By Dr. Ink
In the last issue I mentioned the difficulty in keeping track of where you might want to go for Happy Hour and what the various deals are at our Uptown bars and restaurants.
Some places don’t advertise their Happy Hours. I’ve been to bars where after sliding onto the stool and looking around for the requisite chalkboard or table tent I finally had to ask the bartender, “What’s on special?”
After the answer, I wanted to follow up with, “So why don’t you post something and promote it to your patrons?” But we all know it is not in one’s best interest to annoy the bartender. Unless you want to leave really thirsty.
Lei Lounge, a bar/restaurant that opened in University Heights three years ago, is the opposite end of this spectrum. Not only does this place have menus, signs and a Web site that eagerly promote its specials, it offers a dizzying array of discounts and coupons.
“You’d have to be pretty dumb to come here when it’s full price with all of these deals,” one of my friends said as we examined the long list of daily specials.
Fortunately for us, Tuesday – when six of us sauntered into Lei Lounge – is perhaps the best of all money-saving days there with half off all signature drinks and half off all menu items in the “numbered column” (more on that later) all night long. (The same drink special is available every day except Sunday from 5-7 p.m.)
Even better, Lei Lounge offers 27 signature drinks from which to choose at $4 each (normally $8), and we’re not talking your run-of-the-mill cosmos and daiquiris here. How does a Dragon’s Breath (vodka, dragon fruit juice, pomegranate juice, sriracha sauce and simple syrup) sound?

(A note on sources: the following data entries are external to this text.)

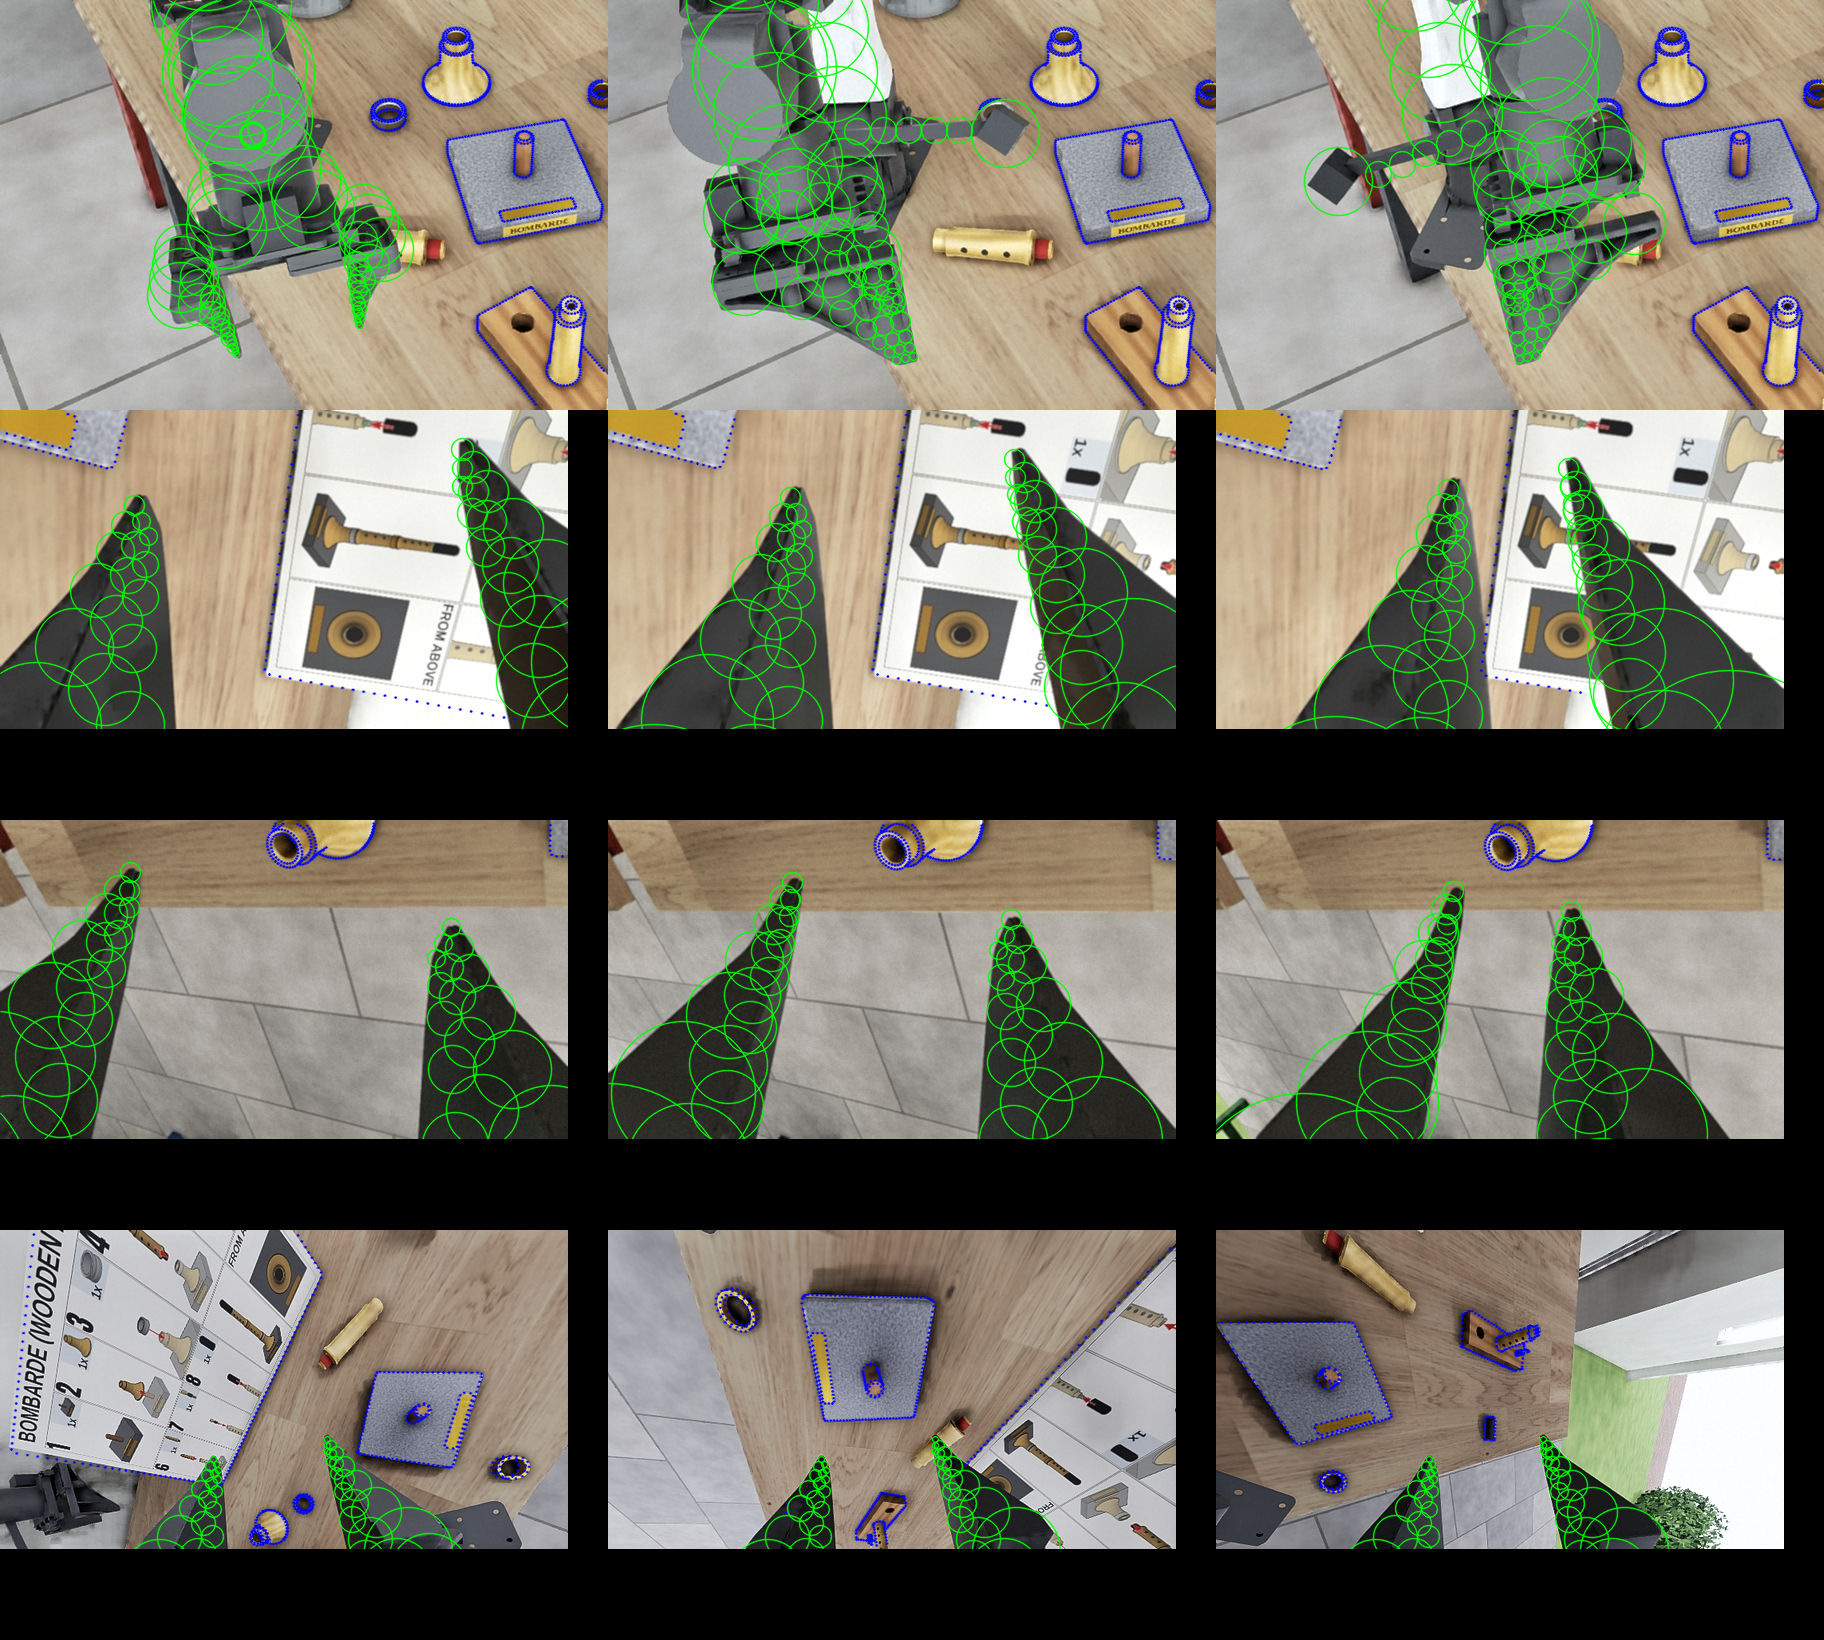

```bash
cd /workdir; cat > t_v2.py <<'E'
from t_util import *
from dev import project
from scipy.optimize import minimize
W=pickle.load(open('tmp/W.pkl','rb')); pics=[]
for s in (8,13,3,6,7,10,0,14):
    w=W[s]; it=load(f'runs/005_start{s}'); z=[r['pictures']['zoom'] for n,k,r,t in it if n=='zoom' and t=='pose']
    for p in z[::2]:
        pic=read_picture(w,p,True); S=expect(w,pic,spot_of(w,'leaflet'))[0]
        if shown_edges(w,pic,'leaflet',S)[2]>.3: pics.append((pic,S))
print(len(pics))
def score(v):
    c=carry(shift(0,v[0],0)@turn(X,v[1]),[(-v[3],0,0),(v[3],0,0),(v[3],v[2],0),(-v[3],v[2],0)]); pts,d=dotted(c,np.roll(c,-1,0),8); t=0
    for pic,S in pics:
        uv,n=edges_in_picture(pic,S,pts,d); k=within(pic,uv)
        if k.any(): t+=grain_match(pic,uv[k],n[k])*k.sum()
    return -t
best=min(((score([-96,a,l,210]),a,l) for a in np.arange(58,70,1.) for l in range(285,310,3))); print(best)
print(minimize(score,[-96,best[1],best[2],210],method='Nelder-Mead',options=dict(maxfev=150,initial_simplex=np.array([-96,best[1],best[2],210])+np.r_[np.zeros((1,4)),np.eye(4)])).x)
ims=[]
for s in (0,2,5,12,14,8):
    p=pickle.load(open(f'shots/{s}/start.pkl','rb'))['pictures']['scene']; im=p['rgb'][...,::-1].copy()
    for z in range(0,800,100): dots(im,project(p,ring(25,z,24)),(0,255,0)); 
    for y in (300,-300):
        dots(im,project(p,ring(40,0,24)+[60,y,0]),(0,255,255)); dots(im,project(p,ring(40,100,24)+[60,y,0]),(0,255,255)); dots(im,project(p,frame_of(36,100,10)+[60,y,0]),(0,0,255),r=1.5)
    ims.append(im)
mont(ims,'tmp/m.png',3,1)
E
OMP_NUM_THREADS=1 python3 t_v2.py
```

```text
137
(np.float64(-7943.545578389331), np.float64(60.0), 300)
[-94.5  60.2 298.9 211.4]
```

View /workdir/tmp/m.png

Or an Aloe Vera Collins (vodka, aloe vera juice, lemon, simple syrup and 7UP)? Does a Tokyo Bubbles (sparkling sake, mangosteen juice and simple syrup) intrigue you?
This is where my ingenious plan to invite five friends – actually they just showed up but it felt smart – came into play. You do the math: 27 specialty cocktails divided by six drinkers – and yes, I think I did manage to taste nearly every concoction on Lei Lounge’s drink menu. I did incur a few dirty looks when two friends tried to order the same drink and I intervened with “no, everyone has to keep ordering something different so I can try all of them.”
“Are you paying the bill too?” another friend asked.
Uh, no. I am a starving journalist, after all.
Anyway, even if I were paying the bill, at $4 a pop these were pretty cheap, tasty cocktails. I watched the bartender pour and he was not shy with the vodka. Tip: they don’t charge extra for call vodka, so call your Grey Goose to fly right over to that glass.
I obviously can’t list all 27 drinks here, so let me highlight a few hits and misses instead. The Watermelon Lemondrop with its sugared rim tasted like liquid candy but really lived up to its name. I was also partial to the Black Cherry Cosmopolitan’s real black cherry juice and the Shanghai Tea with its whiskey base. But yummiest of all – dessert in a glass – was the Papaya Cream Colada, the bar’s only blended cocktail, which has spiced rum, papaya juice, crème de coconut, lime and simple syrup.
Now for the less successful sips. Everyone hated the aforementioned Dragon’s Breath. Something about that sriracha sauce, an Asian hot sauce, plus the sweet juice gave it an unpleasant taste, although I could see it as a Bloody Mary alternative. Another unpopular choice with my crowd was the Carioca Caipirinha, which has cacacha, a Brazilian rum that smells and tastes like tequila, in it. And the drinks topped with champagne tended toward overwhelming bubbly taste rather than an evenly mixed drink.
All in all, though, the drinks were fun and interesting, and Lei Lounge gets big props for not scrimping at Happy Hour and still using their high-quality exotic juices.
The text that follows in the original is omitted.